At a Country Crossroads

I had to make a gas stop at a little rag-tag convenience store at the corner of two state roads the other day. After filling up I went inside for something to drink. There was a single cooler with Waters and Cola's, yet double or maybe triple the amount of beer selections. While making my soda selection,  a small drama played itself out between the apparent proprietor and her Son. It was one of those serendipity moments that give you an inner chuckle.

A young boy walked into the building and went immediately to the counter. "I need the keys," he told the clerk.

"What is it this time?" She reached under the counter and brought out her purse.

"Batteries for her hearing aid," he answered.

"Grandma "could" wait..." she reasoned.

"She doesn't wanna wait, she says her shows are starting in 15 minutes. Just give me the keys!"

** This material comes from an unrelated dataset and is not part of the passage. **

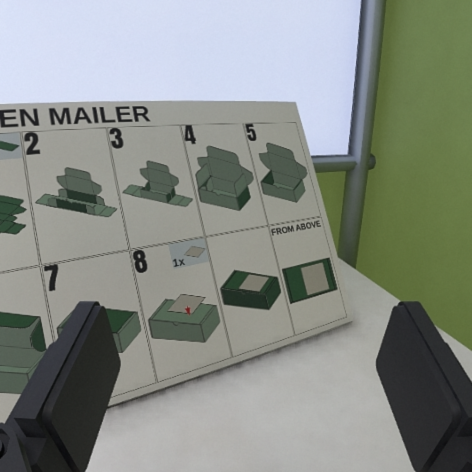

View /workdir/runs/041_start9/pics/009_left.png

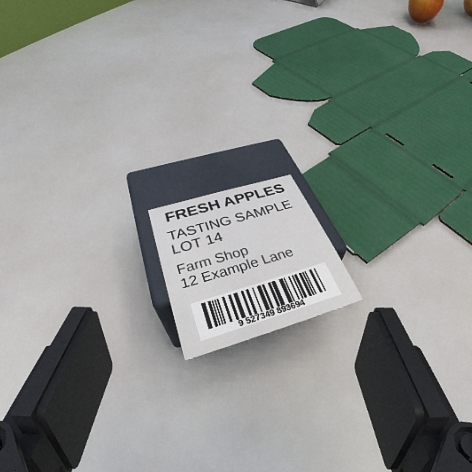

A slight gasping exhale, then the clerk determines, 
"Lyle, Don't you let nobody see you, understand? Stay on the back roads."

"Yeah, I knowww-ah"

She clutched the keys as she offered her final sensibility, "Come from behind the store and walk around to the front, hear?"

"I know, I know." He took the keys and sauntered out the door with a sense of duty, but somehow now his shoulders were confidently more square, and his head taller above his body. There may have been a bit of John Wayne bravado in his steps even. That handful of keys transformed this lil guy into what might indeed elevate him to Man of the family role.

Now if you're like me, you are wondering about this little incident. Keys to what? Why shouldn't he be seen? What is so mysterious about a trip to buy batteries?

Meanwhile the kid was simply what he appeared to be, a tanned country boy. He was wearing old sneakers with no socks, a pair of ragged denim pants and a blue T-shirt with a faded American flag on it. His hair was brownish-blond and sort of choppy in the way it fell, but there were no sideburns. He was just a boy with an errand to do.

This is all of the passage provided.